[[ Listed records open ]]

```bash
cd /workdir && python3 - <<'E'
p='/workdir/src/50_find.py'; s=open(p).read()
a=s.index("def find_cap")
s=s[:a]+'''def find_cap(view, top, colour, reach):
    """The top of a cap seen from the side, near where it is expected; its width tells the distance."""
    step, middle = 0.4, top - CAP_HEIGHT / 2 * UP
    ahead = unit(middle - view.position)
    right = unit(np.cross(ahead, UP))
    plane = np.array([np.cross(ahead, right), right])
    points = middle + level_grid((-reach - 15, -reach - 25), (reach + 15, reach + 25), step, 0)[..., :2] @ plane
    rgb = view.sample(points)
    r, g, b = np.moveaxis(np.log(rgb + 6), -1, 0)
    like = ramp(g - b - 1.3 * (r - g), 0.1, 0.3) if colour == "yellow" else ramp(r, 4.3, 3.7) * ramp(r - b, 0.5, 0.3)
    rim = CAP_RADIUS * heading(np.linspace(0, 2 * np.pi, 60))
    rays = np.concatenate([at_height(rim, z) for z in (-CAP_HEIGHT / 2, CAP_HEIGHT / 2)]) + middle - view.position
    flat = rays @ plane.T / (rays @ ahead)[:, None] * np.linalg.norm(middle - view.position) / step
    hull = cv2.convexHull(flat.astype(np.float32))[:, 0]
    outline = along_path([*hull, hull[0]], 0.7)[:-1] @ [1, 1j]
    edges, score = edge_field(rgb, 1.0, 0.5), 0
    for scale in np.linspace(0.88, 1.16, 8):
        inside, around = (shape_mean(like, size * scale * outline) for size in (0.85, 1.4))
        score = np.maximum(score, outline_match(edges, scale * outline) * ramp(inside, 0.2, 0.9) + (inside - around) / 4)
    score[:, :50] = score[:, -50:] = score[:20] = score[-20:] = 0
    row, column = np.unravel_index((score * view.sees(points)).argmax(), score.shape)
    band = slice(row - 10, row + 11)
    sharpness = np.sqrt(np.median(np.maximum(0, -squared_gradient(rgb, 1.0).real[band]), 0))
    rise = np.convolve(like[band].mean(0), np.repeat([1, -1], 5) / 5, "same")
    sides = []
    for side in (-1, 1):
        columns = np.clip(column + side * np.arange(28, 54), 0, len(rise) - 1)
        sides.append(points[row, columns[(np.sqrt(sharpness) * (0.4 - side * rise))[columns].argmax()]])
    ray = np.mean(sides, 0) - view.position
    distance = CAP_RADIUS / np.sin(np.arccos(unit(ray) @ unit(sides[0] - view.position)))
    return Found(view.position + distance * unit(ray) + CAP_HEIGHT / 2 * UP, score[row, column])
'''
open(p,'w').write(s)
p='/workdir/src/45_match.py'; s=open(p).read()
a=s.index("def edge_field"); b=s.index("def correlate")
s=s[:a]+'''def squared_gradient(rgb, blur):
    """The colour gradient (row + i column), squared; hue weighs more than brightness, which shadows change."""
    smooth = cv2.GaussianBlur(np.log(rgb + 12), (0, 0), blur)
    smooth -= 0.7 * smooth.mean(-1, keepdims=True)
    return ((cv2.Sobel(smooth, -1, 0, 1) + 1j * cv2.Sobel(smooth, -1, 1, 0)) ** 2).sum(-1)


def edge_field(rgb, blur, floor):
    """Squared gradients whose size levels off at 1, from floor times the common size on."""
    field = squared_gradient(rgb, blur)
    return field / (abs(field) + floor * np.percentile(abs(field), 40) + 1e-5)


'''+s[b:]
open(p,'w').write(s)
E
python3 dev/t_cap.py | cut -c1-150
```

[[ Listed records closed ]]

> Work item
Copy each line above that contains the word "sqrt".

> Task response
    sharpness = np.sqrt(np.median(np.maximum(0, -squared_gradient(rgb, 1.0).real[band]), 0))
        sides.append(points[row, columns[(np.sqrt(sharpness) * (0.4 - side * rise))[columns].argmax()]])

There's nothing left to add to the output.